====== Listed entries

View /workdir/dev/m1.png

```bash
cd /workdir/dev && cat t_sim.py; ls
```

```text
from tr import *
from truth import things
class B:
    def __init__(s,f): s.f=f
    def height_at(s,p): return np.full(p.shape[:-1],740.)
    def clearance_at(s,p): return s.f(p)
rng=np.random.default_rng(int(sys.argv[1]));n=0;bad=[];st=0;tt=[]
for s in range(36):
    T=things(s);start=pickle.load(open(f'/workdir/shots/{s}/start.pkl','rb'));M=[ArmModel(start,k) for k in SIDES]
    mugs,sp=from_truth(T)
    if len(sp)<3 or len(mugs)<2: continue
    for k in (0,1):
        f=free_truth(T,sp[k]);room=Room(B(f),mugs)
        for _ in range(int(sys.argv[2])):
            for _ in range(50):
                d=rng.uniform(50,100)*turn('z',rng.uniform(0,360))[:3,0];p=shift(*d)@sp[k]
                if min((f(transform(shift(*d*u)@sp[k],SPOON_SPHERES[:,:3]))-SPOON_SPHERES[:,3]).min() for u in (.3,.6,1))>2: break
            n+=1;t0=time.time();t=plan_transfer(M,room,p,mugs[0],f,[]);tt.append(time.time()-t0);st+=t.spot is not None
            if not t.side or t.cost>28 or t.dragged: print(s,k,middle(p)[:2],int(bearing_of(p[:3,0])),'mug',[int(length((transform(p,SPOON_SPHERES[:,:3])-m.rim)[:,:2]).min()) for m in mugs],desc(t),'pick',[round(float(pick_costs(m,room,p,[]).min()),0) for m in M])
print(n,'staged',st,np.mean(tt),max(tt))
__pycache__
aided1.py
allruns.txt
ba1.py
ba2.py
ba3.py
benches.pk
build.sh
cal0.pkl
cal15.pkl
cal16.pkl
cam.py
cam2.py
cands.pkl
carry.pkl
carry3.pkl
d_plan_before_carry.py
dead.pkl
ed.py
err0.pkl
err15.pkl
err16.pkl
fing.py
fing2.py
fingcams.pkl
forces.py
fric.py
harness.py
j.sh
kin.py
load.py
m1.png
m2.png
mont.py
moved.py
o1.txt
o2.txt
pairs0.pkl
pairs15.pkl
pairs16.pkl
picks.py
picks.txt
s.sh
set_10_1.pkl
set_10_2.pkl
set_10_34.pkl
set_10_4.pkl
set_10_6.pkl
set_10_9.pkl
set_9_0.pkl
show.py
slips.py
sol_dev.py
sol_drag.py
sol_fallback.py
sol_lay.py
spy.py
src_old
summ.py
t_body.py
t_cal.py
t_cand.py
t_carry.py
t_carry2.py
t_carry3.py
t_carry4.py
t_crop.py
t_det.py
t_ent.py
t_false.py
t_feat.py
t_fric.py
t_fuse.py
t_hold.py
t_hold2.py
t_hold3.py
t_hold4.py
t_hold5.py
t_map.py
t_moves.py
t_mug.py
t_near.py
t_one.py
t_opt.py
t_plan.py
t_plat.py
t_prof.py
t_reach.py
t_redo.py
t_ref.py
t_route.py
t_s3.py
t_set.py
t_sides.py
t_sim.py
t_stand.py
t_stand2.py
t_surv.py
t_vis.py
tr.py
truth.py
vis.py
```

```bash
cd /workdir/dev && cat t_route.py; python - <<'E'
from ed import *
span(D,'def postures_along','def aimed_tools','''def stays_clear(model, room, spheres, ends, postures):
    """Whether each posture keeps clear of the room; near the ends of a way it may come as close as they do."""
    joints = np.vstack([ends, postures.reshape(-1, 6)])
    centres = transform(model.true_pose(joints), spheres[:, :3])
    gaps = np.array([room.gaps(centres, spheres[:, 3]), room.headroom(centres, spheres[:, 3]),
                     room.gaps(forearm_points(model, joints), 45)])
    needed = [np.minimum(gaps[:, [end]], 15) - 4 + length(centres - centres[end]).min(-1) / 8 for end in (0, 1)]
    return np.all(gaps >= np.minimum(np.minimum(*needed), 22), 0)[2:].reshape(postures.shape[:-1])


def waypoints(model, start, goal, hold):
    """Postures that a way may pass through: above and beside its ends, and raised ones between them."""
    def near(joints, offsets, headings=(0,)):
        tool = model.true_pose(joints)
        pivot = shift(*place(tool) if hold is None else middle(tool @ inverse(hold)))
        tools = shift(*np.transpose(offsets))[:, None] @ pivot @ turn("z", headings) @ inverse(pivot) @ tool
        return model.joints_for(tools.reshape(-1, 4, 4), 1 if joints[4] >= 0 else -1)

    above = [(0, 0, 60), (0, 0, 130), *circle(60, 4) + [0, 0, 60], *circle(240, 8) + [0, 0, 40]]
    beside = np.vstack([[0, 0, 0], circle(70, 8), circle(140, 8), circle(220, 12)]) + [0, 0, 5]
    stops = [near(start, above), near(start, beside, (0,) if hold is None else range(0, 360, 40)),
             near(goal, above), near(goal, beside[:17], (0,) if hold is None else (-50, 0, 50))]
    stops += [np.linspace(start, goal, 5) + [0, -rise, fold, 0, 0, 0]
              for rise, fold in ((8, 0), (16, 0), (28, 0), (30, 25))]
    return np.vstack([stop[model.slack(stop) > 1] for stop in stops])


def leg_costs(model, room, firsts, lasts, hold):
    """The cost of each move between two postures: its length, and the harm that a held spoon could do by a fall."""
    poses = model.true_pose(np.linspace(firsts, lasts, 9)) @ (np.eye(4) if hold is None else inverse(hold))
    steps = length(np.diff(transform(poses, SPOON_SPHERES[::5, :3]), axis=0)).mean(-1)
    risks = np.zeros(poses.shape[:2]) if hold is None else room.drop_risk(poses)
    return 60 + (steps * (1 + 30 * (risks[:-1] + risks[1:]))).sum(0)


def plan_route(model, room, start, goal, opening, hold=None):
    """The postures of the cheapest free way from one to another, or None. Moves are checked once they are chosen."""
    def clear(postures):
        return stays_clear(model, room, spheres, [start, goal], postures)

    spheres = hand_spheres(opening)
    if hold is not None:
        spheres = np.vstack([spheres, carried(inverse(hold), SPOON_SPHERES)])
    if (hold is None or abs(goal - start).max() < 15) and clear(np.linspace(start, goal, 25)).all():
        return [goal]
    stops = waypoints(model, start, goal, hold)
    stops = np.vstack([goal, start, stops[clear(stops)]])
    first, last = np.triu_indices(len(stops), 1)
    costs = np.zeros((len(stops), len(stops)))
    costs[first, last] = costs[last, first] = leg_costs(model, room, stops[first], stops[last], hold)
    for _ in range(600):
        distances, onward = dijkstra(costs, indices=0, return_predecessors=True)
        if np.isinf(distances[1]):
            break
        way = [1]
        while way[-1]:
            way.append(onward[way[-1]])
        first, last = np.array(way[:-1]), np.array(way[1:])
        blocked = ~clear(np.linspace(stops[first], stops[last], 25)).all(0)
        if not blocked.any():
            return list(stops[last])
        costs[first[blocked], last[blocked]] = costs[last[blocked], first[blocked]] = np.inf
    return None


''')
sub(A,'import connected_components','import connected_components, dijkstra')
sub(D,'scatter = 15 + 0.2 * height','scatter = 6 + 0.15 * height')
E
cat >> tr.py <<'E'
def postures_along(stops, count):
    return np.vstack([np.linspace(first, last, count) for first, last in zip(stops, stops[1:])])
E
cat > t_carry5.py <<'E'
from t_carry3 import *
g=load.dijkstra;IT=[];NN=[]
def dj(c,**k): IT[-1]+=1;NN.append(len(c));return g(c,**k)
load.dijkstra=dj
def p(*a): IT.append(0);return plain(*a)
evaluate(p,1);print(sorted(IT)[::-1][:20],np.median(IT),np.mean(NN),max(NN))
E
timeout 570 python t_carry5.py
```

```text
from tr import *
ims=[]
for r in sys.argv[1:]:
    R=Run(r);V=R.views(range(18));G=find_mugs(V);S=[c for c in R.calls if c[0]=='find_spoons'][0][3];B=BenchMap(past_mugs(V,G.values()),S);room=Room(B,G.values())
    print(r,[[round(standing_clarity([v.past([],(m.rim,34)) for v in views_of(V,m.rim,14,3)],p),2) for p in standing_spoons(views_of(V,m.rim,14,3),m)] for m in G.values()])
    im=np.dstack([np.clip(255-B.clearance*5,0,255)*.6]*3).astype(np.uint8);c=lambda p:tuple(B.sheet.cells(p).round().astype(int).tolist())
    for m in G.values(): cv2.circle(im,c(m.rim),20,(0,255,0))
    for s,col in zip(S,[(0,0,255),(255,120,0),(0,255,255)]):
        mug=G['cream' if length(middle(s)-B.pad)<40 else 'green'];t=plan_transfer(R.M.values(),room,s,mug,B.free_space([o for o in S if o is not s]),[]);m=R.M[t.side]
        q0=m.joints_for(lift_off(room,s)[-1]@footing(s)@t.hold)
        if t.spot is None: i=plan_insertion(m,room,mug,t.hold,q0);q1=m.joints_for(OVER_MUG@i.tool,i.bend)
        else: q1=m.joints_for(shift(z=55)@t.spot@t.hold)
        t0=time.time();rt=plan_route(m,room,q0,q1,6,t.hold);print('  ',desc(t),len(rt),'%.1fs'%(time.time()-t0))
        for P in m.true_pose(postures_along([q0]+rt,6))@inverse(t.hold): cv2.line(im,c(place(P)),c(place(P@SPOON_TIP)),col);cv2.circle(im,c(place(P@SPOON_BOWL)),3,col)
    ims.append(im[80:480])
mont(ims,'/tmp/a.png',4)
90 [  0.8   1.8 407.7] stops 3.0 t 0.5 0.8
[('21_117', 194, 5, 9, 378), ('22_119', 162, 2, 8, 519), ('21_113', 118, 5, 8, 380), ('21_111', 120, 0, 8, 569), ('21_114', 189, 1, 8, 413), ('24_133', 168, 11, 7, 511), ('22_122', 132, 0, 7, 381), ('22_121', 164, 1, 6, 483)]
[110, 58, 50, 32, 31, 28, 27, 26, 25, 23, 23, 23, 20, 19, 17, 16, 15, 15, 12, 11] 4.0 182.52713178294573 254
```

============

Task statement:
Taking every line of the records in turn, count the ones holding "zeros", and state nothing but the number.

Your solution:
2